I think my husband might be having a psychotic break

Anonymous
Title says it all. He always had a high energy side, but at first I just thought he was fun and exciting.

Over the past year or so, he's become angry and volatile. There are times when he's normal but then something sets him off (usually either something totally mild, or a problem of his own doing) and he becomes angry, blames everyone but himself, is full of rage, illogical, starts talking fast and not making sense, plus he barely sleeps when he's in one of these states. Then, he retreats and shirks all responsibilities he's supposed to have for a few days, only coming out when he feels the urge to scream at everyone for a bit (but then goes back to his retreat). After a period of time (few days, maybe a week) he comes out of his cave calmed down, acts like whatever set him off was someone else's fault but that he's over it, and is normal again.

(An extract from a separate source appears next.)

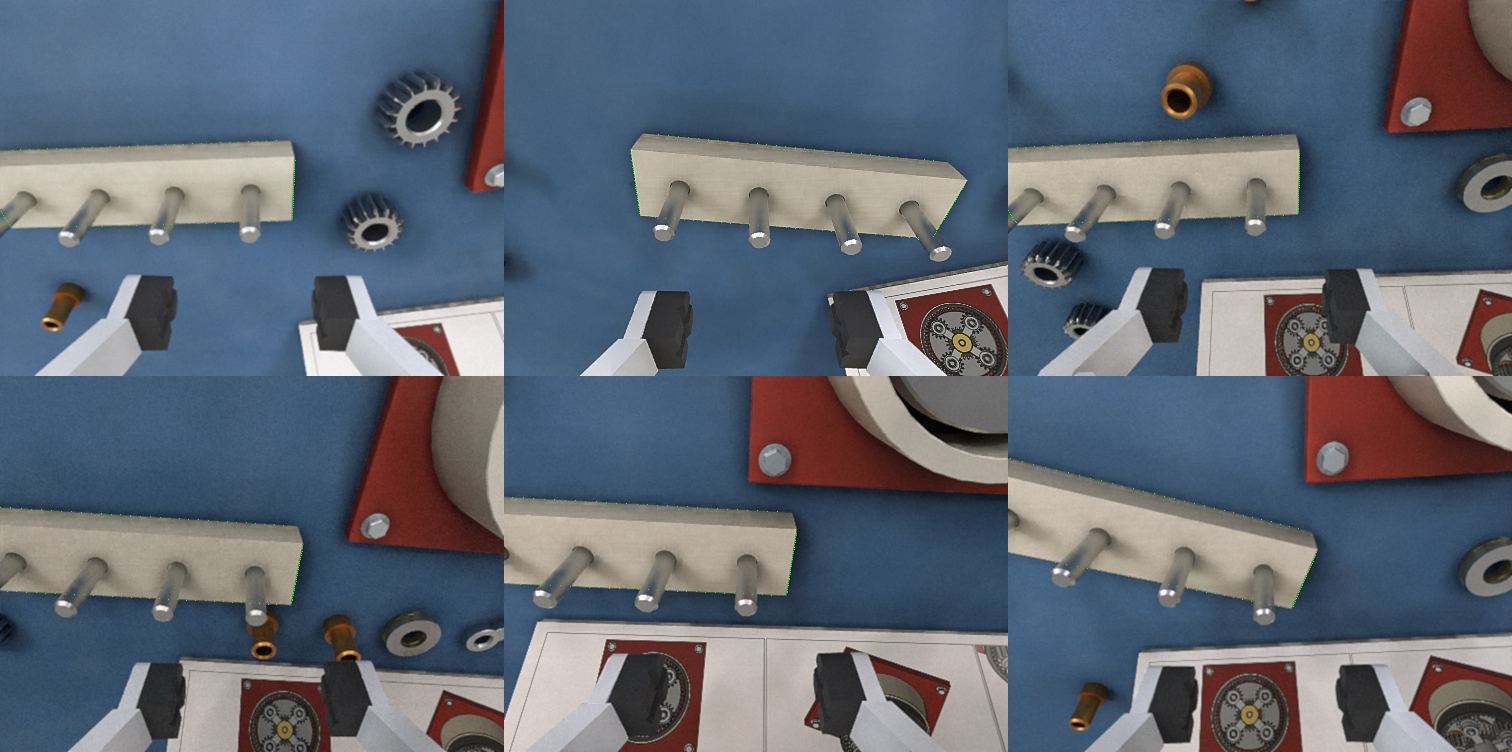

I think his feelings of grandiosity are borderline delusional. He literally thinks he's smarter than everyone else. He would never seek help because he doesn't think there's anything wrong with him, and it would be a sign of weakness that he just couldn't tolerate. He just blames everyone else.

Strange behavior runs in his family. I can't turn to his family because they all have their own issues too. I'm scared something is really wrong. Sometimes I'm just really terrified for my family. Sometimes I think I can handle by dissociating from him and trying to stay out of his way when he's angry.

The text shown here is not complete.